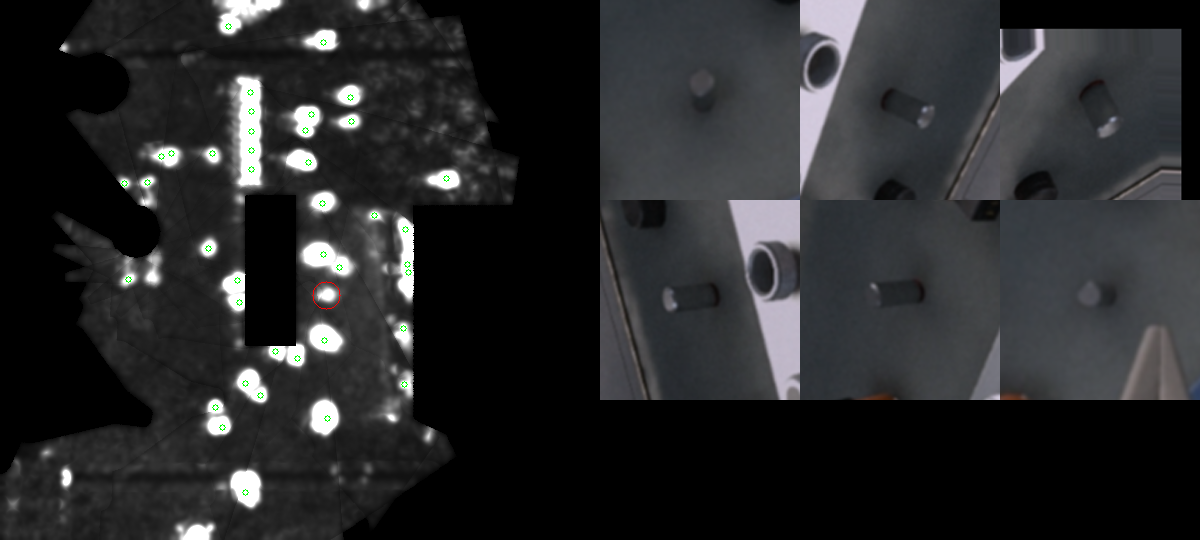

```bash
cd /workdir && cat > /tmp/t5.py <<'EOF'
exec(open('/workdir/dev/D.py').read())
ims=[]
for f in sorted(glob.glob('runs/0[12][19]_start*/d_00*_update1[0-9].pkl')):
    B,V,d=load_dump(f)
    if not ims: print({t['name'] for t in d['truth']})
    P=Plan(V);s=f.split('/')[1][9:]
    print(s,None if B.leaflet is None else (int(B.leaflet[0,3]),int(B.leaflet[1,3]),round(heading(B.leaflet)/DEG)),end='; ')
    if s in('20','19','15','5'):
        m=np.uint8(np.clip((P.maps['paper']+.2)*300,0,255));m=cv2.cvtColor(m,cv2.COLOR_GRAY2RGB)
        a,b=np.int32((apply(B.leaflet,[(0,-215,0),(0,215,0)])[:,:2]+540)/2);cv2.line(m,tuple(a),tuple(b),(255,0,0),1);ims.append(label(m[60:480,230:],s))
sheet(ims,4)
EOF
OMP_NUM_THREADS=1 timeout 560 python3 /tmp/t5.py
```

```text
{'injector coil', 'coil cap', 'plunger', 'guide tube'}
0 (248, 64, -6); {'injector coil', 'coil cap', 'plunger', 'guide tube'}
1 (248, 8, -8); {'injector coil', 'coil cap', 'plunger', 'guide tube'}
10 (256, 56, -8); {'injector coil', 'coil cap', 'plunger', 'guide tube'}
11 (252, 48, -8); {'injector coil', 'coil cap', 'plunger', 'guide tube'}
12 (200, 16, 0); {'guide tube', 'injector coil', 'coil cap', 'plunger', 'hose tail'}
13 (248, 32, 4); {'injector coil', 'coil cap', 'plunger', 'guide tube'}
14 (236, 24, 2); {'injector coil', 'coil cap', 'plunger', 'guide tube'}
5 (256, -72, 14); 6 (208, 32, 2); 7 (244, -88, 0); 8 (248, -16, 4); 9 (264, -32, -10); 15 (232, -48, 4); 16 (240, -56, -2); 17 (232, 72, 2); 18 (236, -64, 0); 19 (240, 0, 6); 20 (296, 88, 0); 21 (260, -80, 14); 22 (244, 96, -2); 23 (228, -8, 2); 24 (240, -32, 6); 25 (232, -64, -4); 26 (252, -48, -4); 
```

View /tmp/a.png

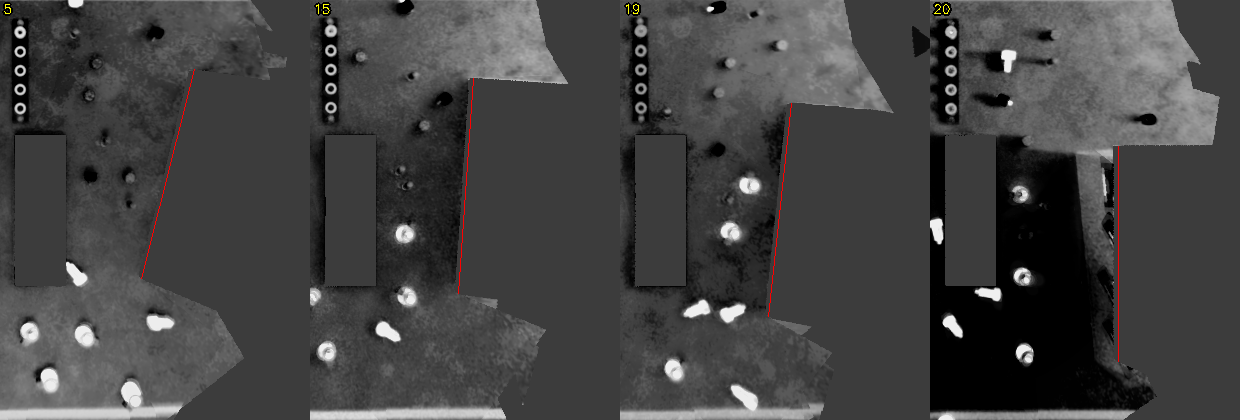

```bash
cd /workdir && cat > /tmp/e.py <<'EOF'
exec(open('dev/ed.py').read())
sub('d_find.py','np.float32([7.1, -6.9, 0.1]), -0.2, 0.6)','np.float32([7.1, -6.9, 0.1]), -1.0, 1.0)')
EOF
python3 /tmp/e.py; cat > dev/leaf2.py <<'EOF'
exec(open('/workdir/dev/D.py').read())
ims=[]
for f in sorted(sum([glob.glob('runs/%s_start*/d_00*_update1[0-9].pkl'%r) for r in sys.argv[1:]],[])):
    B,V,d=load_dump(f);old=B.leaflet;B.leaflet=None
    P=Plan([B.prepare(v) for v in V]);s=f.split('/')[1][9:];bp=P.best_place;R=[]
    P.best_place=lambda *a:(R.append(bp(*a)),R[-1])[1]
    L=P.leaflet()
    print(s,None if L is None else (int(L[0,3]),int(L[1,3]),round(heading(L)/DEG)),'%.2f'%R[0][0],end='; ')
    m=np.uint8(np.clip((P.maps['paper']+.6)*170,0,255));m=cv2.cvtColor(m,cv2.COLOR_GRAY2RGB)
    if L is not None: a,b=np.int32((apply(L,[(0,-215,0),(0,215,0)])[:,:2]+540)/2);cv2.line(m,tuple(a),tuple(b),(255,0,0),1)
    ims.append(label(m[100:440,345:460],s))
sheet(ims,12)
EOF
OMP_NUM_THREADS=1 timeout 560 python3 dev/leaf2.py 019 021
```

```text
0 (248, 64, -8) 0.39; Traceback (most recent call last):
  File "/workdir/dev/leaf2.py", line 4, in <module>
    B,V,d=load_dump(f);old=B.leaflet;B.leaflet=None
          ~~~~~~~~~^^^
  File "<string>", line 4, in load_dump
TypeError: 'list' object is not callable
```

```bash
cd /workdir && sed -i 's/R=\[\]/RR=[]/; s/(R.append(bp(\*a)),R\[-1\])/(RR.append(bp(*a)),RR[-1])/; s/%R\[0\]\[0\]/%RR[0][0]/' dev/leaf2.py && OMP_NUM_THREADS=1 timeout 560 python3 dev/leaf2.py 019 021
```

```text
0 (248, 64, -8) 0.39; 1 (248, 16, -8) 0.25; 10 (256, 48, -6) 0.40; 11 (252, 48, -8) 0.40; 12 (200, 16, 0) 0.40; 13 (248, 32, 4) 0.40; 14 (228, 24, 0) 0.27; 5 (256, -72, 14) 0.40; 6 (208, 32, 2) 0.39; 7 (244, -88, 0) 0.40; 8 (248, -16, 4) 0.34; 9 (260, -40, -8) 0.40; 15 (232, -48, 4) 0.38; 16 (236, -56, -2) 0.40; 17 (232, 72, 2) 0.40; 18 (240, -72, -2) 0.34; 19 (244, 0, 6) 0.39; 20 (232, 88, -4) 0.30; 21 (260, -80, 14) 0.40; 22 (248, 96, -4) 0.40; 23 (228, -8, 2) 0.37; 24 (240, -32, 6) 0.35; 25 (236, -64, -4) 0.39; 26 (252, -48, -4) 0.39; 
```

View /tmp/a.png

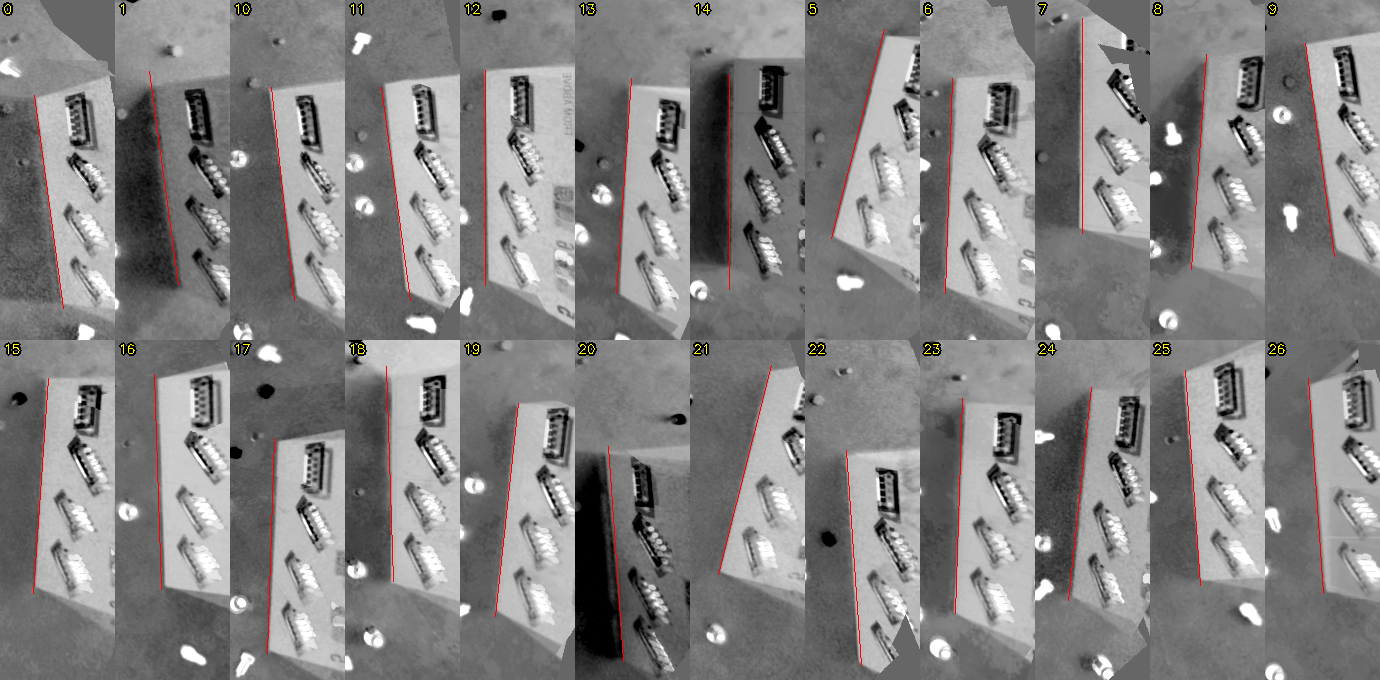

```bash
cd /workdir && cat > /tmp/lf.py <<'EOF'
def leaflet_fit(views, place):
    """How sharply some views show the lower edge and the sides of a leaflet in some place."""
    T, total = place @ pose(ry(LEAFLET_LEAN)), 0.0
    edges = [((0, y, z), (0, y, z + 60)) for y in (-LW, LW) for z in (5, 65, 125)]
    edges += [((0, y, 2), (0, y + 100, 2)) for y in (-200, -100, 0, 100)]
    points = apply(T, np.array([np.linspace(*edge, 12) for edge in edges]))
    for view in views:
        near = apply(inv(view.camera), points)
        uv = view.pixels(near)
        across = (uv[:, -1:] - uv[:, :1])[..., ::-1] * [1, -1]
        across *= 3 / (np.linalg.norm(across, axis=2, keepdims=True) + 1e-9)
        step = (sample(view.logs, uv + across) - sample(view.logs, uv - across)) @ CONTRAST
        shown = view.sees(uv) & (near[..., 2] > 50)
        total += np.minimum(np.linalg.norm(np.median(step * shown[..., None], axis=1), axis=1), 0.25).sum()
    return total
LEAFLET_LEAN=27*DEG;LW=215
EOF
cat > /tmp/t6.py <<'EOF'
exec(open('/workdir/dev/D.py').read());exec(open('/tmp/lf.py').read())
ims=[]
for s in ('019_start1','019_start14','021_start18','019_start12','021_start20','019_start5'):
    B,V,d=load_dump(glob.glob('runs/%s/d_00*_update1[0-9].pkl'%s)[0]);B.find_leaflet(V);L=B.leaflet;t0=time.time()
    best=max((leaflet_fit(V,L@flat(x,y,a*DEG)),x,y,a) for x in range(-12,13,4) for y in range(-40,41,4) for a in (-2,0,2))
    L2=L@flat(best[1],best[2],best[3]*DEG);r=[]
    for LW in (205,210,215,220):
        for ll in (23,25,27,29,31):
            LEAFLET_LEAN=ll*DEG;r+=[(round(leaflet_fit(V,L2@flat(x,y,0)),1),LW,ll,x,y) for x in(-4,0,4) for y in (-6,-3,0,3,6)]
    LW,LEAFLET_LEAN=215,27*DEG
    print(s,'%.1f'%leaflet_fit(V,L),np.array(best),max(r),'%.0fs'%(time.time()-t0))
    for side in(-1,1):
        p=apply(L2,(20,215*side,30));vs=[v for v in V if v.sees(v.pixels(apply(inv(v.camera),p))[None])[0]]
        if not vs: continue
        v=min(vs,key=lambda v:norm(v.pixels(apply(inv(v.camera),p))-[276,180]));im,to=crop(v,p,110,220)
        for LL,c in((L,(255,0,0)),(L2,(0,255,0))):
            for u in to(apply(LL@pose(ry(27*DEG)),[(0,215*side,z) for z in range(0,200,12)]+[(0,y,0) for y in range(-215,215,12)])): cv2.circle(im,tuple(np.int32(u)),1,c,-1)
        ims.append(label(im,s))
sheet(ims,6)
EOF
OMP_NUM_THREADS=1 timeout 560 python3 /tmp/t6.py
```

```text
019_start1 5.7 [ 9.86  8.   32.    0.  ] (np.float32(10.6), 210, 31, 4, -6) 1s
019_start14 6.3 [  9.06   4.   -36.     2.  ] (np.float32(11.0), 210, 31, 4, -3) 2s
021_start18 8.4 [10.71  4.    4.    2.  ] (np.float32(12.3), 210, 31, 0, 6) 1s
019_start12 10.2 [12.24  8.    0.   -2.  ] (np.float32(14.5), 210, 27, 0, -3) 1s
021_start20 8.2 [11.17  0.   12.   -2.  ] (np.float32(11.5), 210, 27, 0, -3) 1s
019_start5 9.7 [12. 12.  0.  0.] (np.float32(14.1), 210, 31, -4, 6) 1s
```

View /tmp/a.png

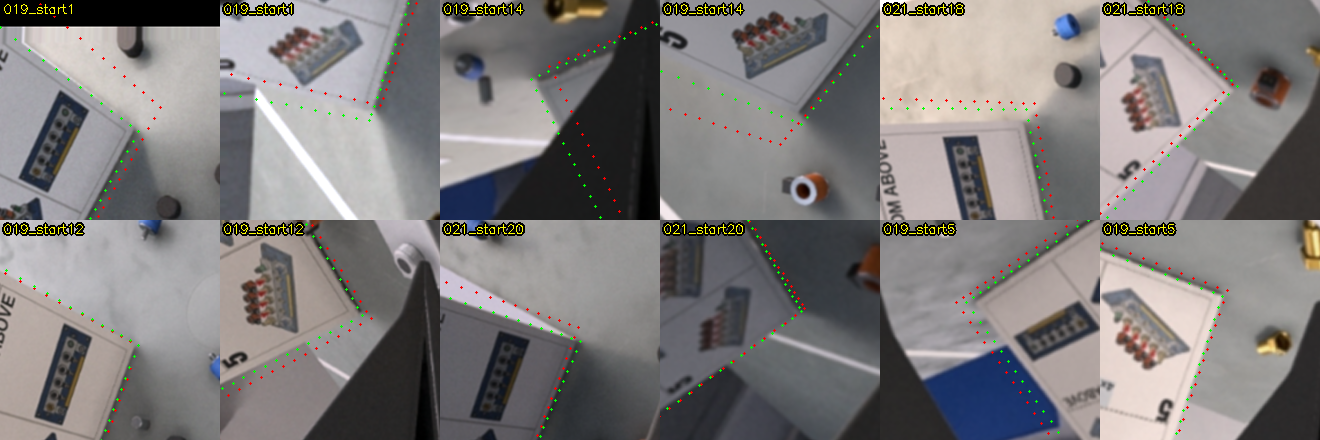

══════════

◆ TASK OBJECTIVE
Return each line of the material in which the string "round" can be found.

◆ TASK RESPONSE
    print(s,None if B.leaflet is None else (int(B.leaflet[0,3]),int(B.leaflet[1,3]),round(heading(B.leaflet)/DEG)),end='; ')
    print(s,None if L is None else (int(L[0,3]),int(L[1,3]),round(heading(L)/DEG)),'%.2f'%R[0][0],end='; ')
            LEAFLET_LEAN=ll*DEG;r+=[(round(leaflet_fit(V,L2@flat(x,y,0)),1),LW,ll,x,y) for x in(-4,0,4) for y in (-6,-3,0,3,6)]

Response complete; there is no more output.